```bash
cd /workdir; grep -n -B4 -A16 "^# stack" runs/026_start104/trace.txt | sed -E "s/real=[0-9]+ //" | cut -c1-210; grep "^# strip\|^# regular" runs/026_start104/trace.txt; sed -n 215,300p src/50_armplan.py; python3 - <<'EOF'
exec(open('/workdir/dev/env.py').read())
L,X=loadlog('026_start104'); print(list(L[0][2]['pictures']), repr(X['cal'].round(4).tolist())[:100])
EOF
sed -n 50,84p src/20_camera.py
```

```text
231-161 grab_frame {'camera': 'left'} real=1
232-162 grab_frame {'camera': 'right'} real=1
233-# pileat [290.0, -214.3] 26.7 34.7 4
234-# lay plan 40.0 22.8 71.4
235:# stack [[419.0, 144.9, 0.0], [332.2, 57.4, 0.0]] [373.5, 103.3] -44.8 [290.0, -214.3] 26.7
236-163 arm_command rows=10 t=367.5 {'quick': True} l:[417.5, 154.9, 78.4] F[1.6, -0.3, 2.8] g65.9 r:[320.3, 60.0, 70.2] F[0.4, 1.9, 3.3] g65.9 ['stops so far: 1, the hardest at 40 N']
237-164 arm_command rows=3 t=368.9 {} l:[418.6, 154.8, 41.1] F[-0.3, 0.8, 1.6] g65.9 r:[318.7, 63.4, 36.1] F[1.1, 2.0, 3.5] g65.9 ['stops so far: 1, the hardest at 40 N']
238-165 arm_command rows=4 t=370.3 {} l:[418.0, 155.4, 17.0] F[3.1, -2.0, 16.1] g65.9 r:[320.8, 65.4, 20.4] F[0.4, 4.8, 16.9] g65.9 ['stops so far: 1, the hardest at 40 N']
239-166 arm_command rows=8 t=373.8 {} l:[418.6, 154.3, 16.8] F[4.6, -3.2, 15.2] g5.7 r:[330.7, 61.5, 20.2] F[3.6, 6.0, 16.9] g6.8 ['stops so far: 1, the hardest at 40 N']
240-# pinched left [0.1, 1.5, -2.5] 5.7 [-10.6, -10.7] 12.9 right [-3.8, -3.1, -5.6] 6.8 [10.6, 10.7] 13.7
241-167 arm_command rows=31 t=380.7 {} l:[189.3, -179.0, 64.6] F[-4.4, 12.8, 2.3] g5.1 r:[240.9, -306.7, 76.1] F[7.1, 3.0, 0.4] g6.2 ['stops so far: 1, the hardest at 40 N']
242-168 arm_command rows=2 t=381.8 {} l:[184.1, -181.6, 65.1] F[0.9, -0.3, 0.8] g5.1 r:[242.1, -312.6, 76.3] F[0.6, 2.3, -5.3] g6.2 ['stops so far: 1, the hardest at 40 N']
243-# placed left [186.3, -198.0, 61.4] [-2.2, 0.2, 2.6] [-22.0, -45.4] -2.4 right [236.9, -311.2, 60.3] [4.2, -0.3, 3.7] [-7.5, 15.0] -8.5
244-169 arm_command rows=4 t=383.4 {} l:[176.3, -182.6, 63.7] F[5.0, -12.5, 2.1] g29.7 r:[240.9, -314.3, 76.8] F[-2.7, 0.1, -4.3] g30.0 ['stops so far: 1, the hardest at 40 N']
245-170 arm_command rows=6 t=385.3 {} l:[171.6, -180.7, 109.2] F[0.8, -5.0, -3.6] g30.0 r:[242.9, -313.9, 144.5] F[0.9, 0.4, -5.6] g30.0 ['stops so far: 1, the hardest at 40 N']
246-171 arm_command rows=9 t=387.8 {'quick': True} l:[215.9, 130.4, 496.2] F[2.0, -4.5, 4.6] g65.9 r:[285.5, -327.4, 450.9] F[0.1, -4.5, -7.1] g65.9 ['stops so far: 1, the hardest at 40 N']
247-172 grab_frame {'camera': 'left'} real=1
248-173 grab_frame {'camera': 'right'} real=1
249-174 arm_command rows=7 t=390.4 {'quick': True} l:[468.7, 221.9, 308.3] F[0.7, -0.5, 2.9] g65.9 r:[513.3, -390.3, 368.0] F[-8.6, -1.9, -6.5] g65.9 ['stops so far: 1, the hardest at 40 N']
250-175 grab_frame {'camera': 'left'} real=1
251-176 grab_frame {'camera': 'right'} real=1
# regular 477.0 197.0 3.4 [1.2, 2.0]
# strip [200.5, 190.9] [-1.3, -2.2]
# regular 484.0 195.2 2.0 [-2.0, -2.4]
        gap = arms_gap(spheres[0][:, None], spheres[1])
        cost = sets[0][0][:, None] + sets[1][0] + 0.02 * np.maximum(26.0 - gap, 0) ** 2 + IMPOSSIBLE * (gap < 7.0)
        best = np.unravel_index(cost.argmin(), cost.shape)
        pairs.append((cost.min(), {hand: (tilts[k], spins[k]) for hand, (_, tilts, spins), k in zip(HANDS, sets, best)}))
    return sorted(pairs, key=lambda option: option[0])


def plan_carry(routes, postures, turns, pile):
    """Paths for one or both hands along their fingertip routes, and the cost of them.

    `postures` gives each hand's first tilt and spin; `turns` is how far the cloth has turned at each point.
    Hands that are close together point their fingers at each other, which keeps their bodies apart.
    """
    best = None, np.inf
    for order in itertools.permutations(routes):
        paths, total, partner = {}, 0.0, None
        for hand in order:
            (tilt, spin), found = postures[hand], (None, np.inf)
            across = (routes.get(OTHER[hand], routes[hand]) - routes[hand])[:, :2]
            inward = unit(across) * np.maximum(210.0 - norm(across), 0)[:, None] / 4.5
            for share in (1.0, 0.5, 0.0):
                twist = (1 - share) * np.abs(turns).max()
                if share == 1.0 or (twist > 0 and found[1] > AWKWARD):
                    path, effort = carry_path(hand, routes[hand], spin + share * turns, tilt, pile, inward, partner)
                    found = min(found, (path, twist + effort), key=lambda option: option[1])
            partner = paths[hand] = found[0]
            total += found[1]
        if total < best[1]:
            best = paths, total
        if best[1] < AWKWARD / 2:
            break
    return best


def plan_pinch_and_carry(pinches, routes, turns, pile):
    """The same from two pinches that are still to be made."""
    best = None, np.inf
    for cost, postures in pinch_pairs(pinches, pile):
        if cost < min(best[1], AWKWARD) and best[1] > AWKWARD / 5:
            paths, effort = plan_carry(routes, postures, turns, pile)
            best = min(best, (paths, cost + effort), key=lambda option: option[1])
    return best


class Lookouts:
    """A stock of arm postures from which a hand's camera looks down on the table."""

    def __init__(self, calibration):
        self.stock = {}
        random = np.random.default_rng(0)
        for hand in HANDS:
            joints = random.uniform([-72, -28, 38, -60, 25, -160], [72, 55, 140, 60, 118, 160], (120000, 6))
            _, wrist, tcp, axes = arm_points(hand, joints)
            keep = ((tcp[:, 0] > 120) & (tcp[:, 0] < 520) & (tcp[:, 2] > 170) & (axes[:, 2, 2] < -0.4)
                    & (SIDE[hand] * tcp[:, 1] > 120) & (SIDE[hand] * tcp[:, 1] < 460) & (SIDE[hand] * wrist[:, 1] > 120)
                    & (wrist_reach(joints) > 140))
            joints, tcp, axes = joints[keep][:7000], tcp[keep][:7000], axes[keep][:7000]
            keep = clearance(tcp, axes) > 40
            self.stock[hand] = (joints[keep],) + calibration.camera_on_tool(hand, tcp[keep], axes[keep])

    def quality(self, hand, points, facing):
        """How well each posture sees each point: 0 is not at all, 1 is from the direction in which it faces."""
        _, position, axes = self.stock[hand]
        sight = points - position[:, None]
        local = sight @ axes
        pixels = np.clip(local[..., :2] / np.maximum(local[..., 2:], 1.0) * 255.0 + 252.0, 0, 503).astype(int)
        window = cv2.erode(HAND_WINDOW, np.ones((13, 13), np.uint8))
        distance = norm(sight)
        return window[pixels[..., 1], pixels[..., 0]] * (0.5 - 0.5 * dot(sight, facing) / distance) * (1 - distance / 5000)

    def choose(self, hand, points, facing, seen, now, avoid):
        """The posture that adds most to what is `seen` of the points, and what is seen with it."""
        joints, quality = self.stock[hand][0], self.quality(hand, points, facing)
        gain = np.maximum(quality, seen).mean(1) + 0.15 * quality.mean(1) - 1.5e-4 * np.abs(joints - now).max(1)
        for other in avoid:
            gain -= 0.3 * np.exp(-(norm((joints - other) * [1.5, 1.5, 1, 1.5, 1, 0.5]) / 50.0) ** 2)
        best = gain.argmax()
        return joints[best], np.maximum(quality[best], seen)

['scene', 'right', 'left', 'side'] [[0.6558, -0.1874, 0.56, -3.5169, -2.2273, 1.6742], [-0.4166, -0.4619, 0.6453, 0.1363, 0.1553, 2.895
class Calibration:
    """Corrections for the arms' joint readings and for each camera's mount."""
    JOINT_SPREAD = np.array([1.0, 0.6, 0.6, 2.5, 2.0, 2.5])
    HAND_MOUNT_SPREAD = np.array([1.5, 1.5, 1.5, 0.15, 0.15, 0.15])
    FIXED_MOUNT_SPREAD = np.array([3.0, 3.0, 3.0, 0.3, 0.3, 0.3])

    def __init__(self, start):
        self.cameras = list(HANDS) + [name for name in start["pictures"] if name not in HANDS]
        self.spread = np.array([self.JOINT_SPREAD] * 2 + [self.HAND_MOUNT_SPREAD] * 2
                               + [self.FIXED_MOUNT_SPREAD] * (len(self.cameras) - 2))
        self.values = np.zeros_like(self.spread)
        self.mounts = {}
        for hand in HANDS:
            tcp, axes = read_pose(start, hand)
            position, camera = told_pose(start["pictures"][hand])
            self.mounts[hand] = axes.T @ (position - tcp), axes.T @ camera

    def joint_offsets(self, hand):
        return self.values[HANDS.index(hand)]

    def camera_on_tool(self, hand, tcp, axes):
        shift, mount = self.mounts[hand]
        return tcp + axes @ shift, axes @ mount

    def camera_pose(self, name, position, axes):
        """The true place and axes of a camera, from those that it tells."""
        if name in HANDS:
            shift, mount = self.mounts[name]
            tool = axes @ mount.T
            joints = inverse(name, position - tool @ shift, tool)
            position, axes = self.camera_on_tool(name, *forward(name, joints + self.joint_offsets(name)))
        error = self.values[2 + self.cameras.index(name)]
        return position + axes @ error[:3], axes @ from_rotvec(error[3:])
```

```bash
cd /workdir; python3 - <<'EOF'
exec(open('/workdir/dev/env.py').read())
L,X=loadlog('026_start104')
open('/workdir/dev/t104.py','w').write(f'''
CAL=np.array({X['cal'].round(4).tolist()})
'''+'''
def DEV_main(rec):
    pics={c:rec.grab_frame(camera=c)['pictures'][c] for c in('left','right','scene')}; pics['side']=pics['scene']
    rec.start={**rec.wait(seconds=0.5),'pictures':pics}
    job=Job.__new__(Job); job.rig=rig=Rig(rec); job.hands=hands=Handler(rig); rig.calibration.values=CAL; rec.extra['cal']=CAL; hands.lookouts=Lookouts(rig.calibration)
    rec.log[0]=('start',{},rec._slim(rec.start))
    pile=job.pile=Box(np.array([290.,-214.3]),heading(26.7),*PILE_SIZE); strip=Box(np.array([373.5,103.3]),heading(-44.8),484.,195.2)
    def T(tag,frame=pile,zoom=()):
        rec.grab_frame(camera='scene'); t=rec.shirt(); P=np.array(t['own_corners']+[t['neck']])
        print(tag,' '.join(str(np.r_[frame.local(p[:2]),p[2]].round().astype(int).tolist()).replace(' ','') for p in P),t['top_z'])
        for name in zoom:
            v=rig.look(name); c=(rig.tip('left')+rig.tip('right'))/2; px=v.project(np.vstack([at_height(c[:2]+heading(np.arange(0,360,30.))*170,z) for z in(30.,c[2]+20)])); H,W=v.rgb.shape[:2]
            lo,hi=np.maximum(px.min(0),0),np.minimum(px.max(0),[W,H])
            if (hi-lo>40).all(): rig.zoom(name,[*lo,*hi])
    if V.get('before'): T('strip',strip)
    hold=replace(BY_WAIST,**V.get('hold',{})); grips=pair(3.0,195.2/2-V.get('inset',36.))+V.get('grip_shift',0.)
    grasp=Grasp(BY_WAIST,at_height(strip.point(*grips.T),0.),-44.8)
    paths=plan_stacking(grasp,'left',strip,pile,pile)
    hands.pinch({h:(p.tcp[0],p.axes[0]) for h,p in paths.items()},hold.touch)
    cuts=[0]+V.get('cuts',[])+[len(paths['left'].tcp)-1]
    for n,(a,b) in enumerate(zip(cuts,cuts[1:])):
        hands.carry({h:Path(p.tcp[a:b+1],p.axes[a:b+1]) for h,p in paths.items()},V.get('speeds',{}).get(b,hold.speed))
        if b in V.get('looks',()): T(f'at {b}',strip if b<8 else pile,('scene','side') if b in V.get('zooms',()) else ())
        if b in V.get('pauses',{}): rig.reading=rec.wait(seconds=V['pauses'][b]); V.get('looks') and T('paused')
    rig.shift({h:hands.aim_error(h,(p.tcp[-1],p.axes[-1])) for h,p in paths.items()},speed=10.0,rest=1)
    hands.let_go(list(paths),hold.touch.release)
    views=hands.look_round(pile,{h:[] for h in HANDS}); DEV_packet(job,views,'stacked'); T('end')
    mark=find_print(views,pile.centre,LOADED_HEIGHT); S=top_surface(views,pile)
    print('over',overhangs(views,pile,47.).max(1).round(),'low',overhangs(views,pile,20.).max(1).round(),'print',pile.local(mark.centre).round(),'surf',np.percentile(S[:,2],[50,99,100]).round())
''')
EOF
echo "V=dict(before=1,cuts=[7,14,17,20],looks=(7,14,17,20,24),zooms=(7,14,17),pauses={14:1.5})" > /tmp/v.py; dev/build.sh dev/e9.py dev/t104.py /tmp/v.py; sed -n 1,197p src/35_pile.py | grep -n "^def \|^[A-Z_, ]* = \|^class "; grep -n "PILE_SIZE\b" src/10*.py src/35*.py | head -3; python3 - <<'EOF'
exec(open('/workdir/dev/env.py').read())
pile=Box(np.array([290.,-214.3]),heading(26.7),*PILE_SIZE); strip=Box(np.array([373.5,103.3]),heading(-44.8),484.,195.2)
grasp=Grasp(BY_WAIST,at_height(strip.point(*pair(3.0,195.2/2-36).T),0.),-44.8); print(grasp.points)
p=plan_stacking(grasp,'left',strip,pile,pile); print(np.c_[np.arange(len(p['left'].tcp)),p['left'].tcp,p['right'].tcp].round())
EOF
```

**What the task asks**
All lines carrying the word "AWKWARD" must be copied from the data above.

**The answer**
                if share == 1.0 or (twist > 0 and found[1] > AWKWARD):
        if best[1] < AWKWARD / 2:
        if cost < min(best[1], AWKWARD) and best[1] > AWKWARD / 5:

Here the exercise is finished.